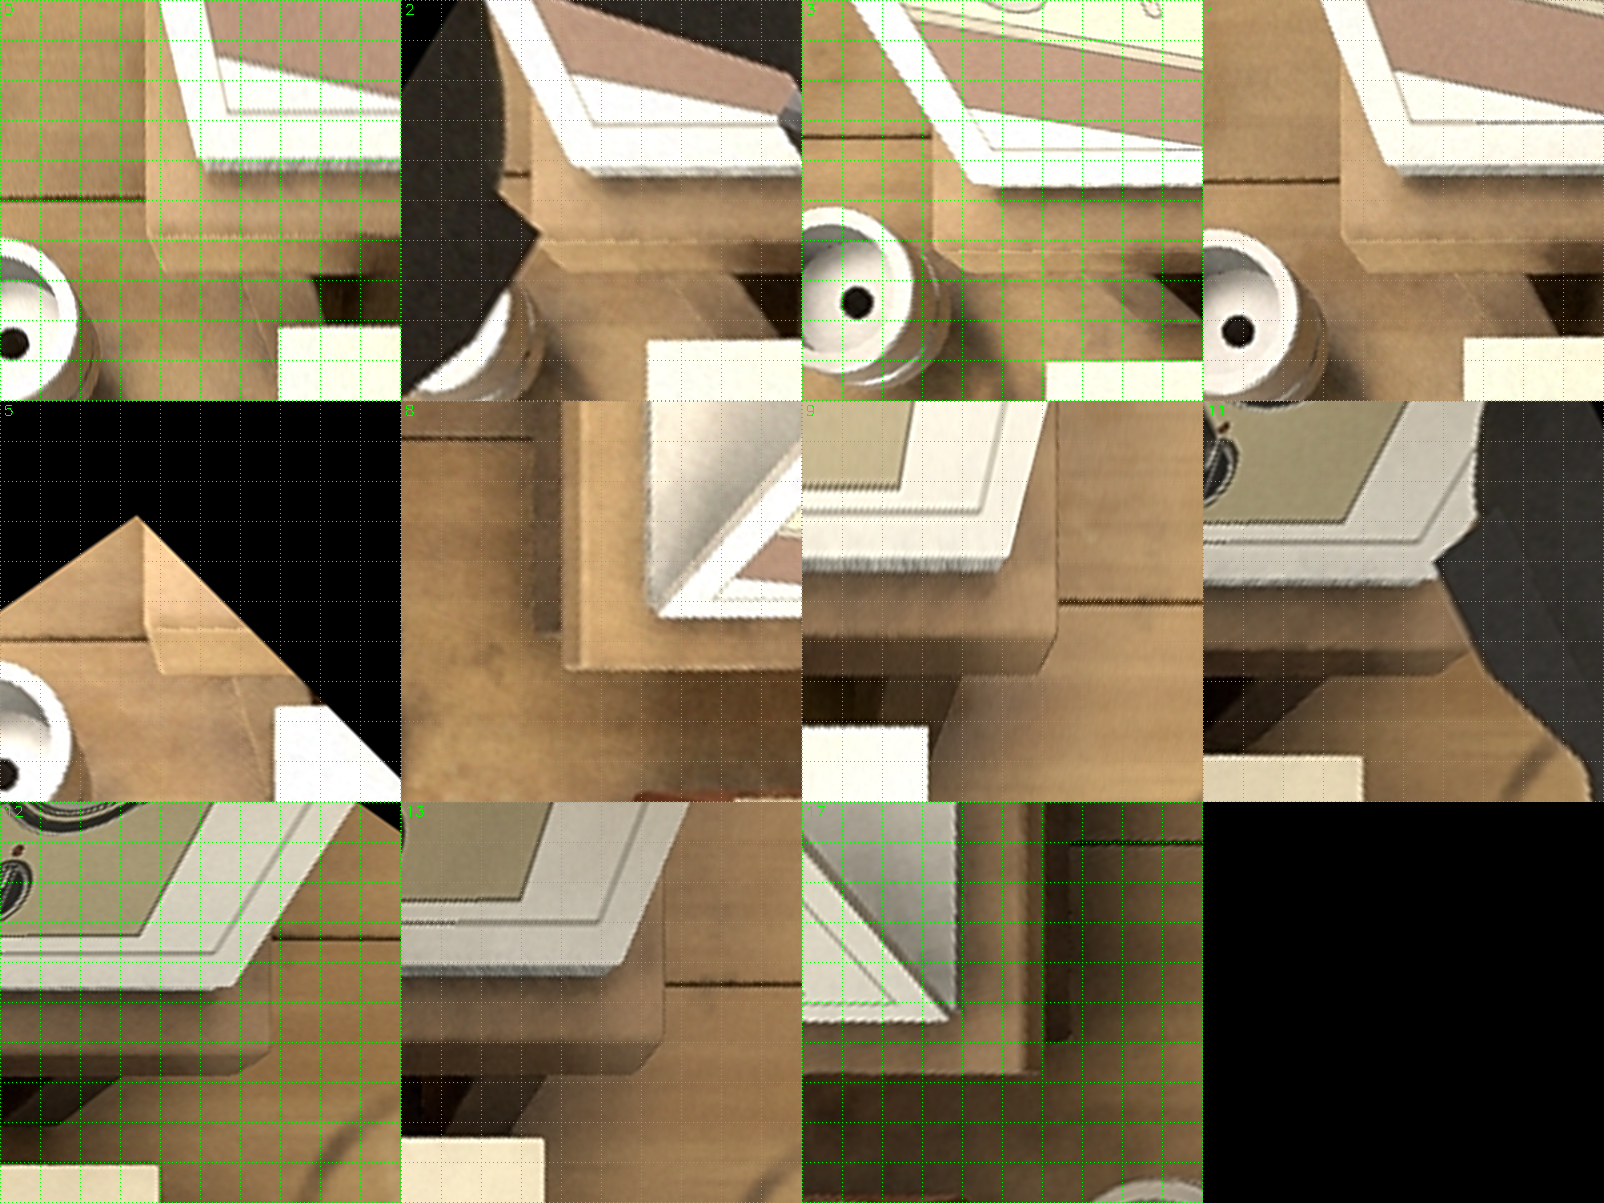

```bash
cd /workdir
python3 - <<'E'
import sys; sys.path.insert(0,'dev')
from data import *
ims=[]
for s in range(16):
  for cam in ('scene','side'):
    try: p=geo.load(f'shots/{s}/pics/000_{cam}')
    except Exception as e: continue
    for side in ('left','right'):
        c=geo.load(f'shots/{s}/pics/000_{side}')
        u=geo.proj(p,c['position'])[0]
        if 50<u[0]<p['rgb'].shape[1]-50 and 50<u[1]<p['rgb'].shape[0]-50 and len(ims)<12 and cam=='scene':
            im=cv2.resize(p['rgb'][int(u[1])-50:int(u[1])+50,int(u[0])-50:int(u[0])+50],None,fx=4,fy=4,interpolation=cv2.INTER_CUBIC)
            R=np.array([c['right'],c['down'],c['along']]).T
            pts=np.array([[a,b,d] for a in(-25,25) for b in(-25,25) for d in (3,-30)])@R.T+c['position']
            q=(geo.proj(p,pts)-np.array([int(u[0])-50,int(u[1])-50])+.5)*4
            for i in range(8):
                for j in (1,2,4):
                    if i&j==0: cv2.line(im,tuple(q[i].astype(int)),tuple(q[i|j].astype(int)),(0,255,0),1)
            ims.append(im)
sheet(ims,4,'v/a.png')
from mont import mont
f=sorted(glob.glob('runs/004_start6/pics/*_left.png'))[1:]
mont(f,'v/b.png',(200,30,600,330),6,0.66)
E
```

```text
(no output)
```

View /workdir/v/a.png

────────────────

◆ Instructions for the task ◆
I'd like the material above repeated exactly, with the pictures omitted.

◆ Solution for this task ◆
```bash
cd /workdir
python3 - <<'E'
import sys; sys.path.insert(0,'dev')
from data import *
ims=[]
for s in range(16):
  for cam in ('scene','side'):
    try: p=geo.load(f'shots/{s}/pics/000_{cam}')
    except Exception as e: continue
    for side in ('left','right'):
        c=geo.load(f'shots/{s}/pics/000_{side}')
        u=geo.proj(p,c['position'])[0]
        if 50<u[0]<p['rgb'].shape[1]-50 and 50<u[1]<p['rgb'].shape[0]-50 and len(ims)<12 and cam=='scene':
            im=cv2.resize(p['rgb'][int(u[1])-50:int(u[1])+50,int(u[0])-50:int(u[0])+50],None,fx=4,fy=4,interpolation=cv2.INTER_CUBIC)
            R=np.array([c['right'],c['down'],c['along']]).T
            pts=np.array([[a,b,d] for a in(-25,25) for b in(-25,25) for d in (3,-30)])@R.T+c['position']
            q=(geo.proj(p,pts)-np.array([int(u[0])-50,int(u[1])-50])+.5)*4
            for i in range(8):
                for j in (1,2,4):
                    if i&j==0: cv2.line(im,tuple(q[i].astype(int)),tuple(q[i|j].astype(int)),(0,255,0),1)
            ims.append(im)
sheet(ims,4,'v/a.png')
from mont import mont
f=sorted(glob.glob('runs/004_start6/pics/*_left.png'))[1:]
mont(f,'v/b.png',(200,30,600,330),6,0.66)
E
```

```text
(no output)
```

View /workdir/v/a.png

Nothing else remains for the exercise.